Condolences to Brenda's family and friends from all the Bisonalities, Again, members and families.

On October 17, I received information about the class of 1966 from Patsy Reichart Dzeskewicz. Auntiepatsyjean furnished her class officers, colors, motto, flower and her e-mail and home address. Thanks Patsy!

On October 18, Patsy Reichart Dzeskewicz (1966) sent me information about their 35th reunion and a picture of those who attended. You will find both on the Bisonalities, Again, Web site.

On October 30, Jerry Matthews (1952), furnished his e-mail address:

ggmatt@peoplepc.com

Dave Belt (1956) informed me he is having computer problems and asked that his e-mail address be removed from the list. This action has been taken.
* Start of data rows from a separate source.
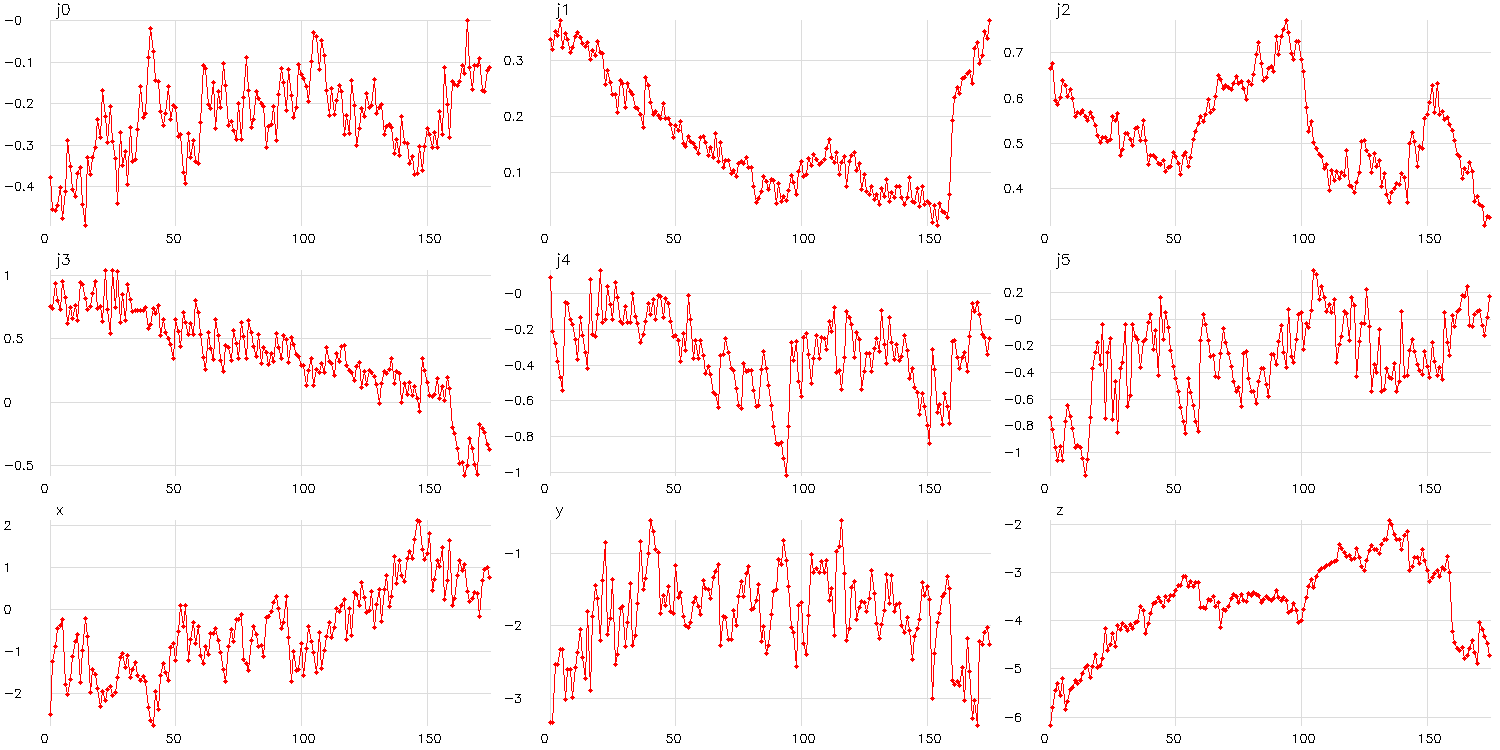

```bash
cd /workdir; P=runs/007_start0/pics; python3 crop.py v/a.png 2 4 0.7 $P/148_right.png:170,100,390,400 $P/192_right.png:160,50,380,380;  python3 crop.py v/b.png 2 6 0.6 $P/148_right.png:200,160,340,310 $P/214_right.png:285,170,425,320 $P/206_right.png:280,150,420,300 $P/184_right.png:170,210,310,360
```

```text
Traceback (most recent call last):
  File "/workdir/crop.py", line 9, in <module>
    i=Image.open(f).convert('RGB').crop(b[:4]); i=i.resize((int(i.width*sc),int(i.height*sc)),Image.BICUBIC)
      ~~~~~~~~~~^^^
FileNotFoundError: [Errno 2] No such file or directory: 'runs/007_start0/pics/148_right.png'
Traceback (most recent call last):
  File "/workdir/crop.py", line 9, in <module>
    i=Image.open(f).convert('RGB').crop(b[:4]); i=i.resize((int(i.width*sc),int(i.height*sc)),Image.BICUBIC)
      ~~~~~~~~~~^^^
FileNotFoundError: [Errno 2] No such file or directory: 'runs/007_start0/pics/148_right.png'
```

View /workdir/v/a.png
On November 11, Howard Markham (1955) furnished his e-mail address:

hmarkham@earthlink.net

On November 14, Bill Falk (1955) furnished a new e-mail address:

wilfal@msn.com

On November 17, Nancy Dorman Swanson (1955) furnished her e-mail address:

nancyswansons@yahoo.com

On November 22, Marjorie Sharpe Gibson (1955) furnished her e-mail address:

mbgibson@att.net

On December 16, Janet Newton Pichler (1955) furnished her e-mail address:

sucoln@aol.com


Letter to the Editor

This letter, from Barry Burdick, is in reference to an article on the Bisonalities, Again Web site, written by Lewis Dove. For those of you who do not have access to the Web site, I have a series of articles telling the history of Waterford from the days of the Indians to the present. Several chapters are missing, but I am working on that. One of those chapters is, "Legends of the Area." Several of the chapters were furnished by Lewis Dove, who retired from Fort Le Boeuf High School and still lives in the Waterford area.


Robert,

Mr. Dove's introduction to "Legends of the Area" brought back many fond memories. To begin with, I spent 30 years in the military and 20 of those 30 years I was a night manager/bouncer in NCO clubs.
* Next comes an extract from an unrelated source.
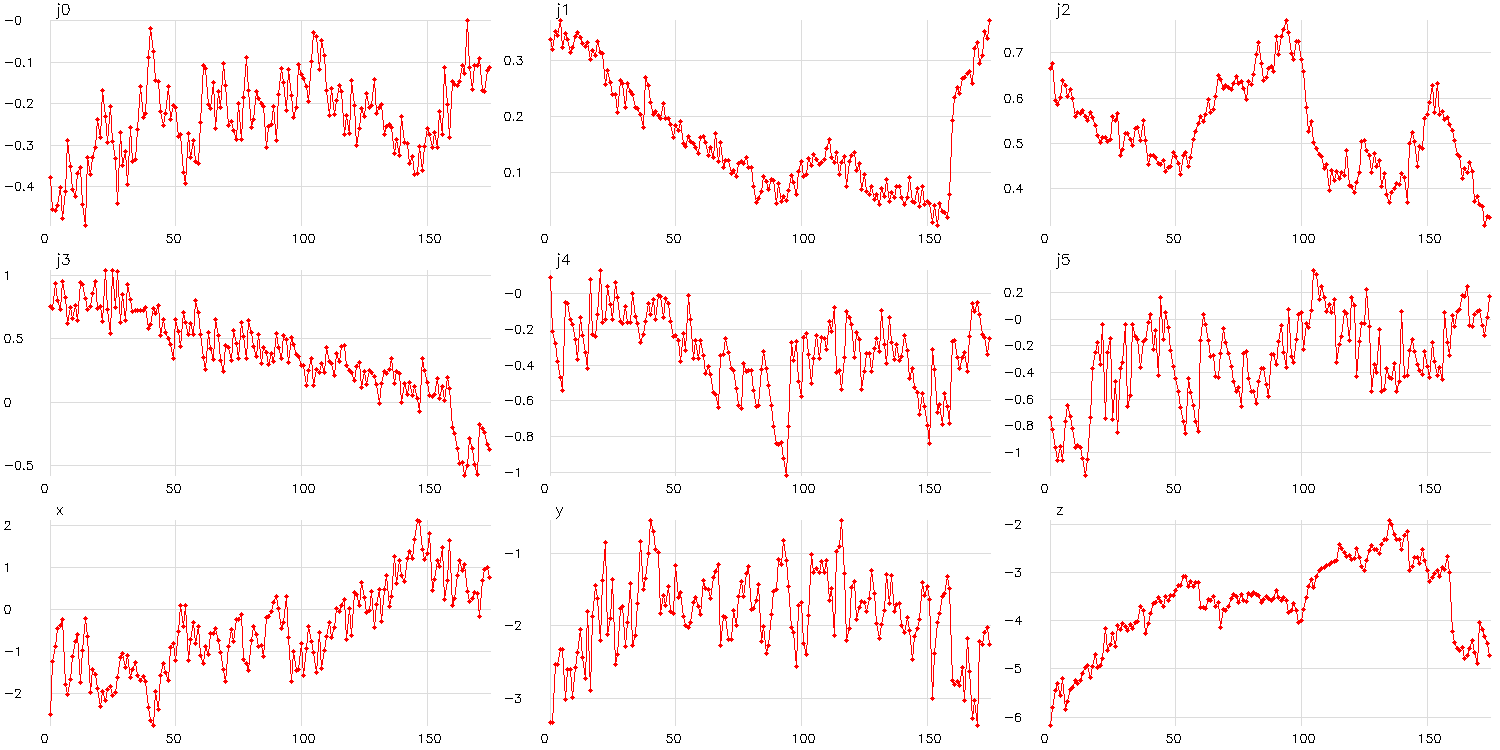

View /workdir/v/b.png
Harvey (Harvey Wright), another old man, and I were running Bud Mitchell's small sawmill, located below the main mill. The old man was the sawyer and Harvey and I took the boards off the saw and stacked them. (Note: Harvey had a slight speech impediment and wore a hearing aid that caused him to talk with a buzz.) He liked to go to the Waterford Hotel every day for lunch and drink a pint of whiskey, he would then come back and work the rest of the afternoon.

One afternoon the old man and I were trying to roll a really big log up the skid way onto the saw carriage when the end of the log tipped off the end of the skid way. Harvey grabbed a cant hook and came to help us put it back on. After struggling for several minutes, to no avail, Harvey said "Dod Dammit" and jumped off the end of the skid way, reached under the end of the log, lifted it up and swung it onto the skid way, by himself.
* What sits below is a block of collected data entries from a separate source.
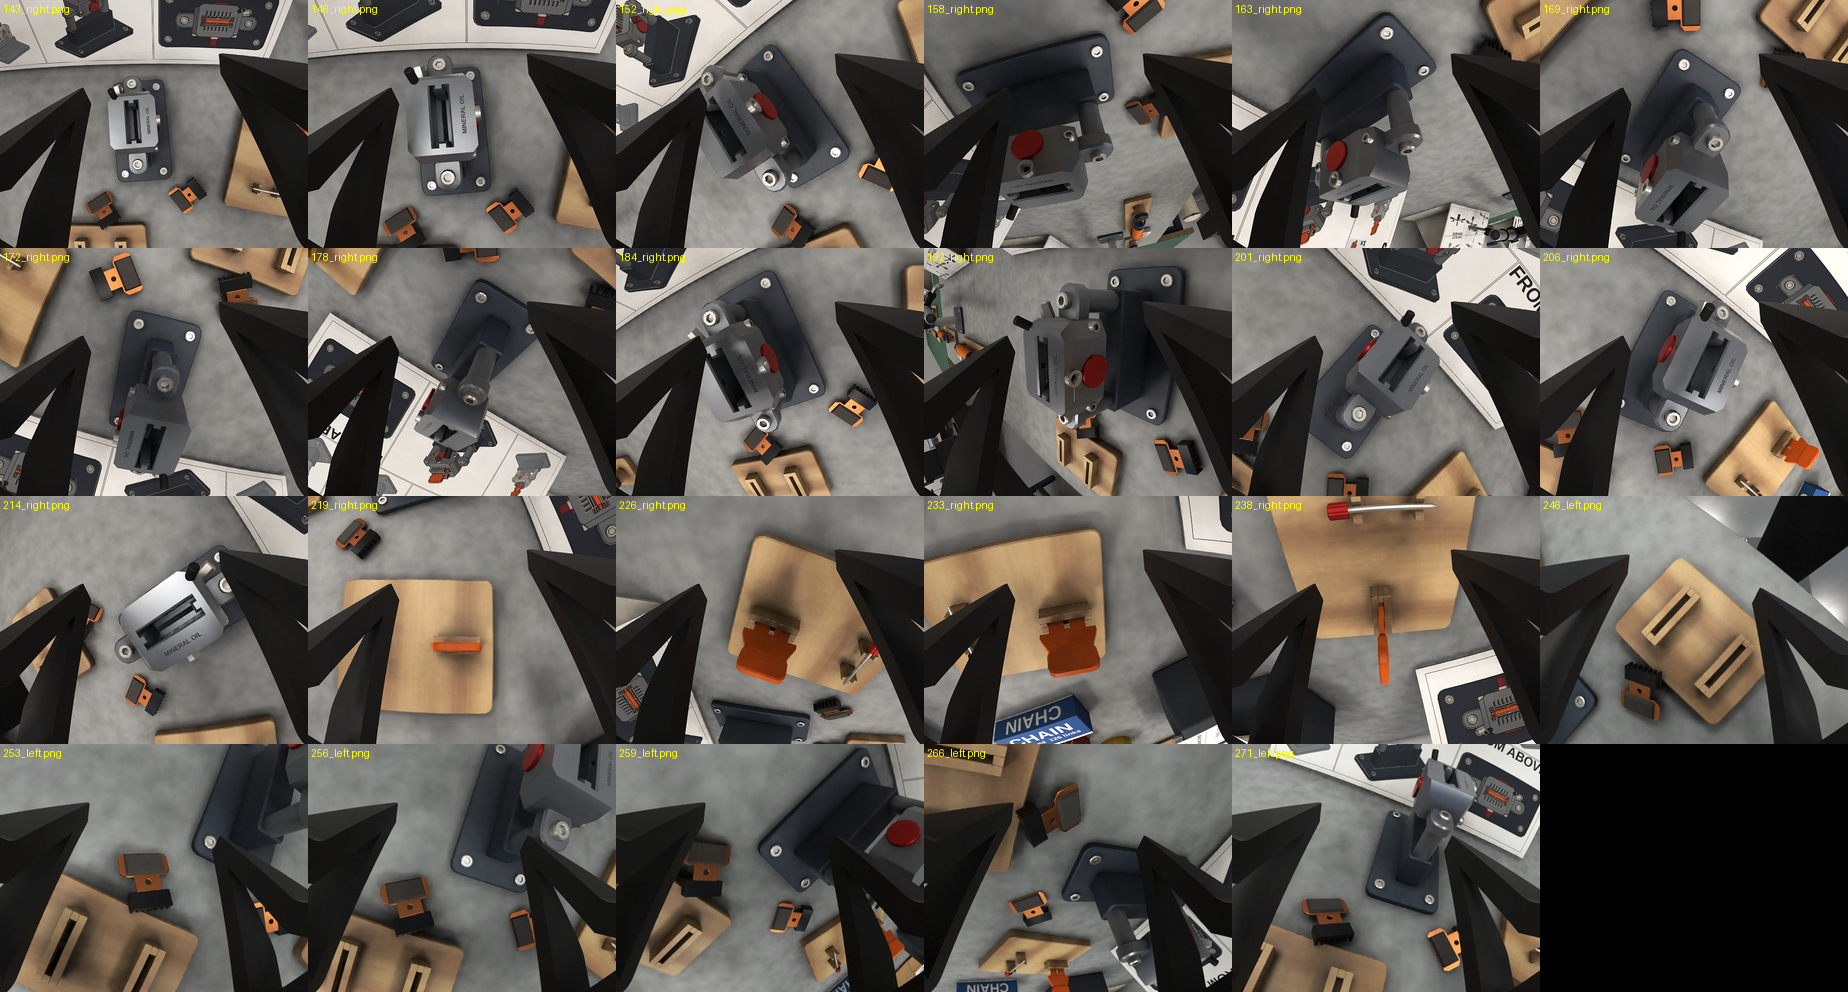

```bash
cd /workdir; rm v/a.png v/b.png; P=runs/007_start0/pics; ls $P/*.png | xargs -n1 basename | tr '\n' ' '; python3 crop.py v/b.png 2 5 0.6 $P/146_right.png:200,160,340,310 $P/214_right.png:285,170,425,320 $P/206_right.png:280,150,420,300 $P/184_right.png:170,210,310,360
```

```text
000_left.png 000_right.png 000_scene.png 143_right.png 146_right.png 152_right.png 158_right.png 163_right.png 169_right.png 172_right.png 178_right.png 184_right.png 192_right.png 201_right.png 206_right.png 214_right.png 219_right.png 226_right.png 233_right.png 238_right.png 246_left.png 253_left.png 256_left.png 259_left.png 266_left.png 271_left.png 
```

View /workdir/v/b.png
The old man and I just stood there in awe and disbelief.

Note: Approximately a year later, the old man was moved up to the main mill to run the debarking machine. He was killed one day when his shirt sleeve got caught and it drug him through the debarking machine.


Remembering a gentle giant
by Paul Reichart

In 1952, my parents had had enough of city life.

They bought a small farm - sort of a farmette - on a dirt road in Waterford Township, and plunked us down in a new world full of country folk with strange-sounding names.

I was not quite six, my sisters younger, and like all small children we had an unquenchable thirst for milk. Inevitably, our parents began buying milk from one of our new dairy-farmer neighbors who lived two doors away - about a half-mile up the road - 50 cents a gallon; we supplied the jugs.

The farmer's name was Willie Czesnowski, not an unusual name for that area. Willie's wife, Mary, was a Danylko. Not far away were the Kulas, the Dachtyls, the Dlugolenskis and the Dzeskewiczes. There were others, but I'd have to look them up to get the spelling right.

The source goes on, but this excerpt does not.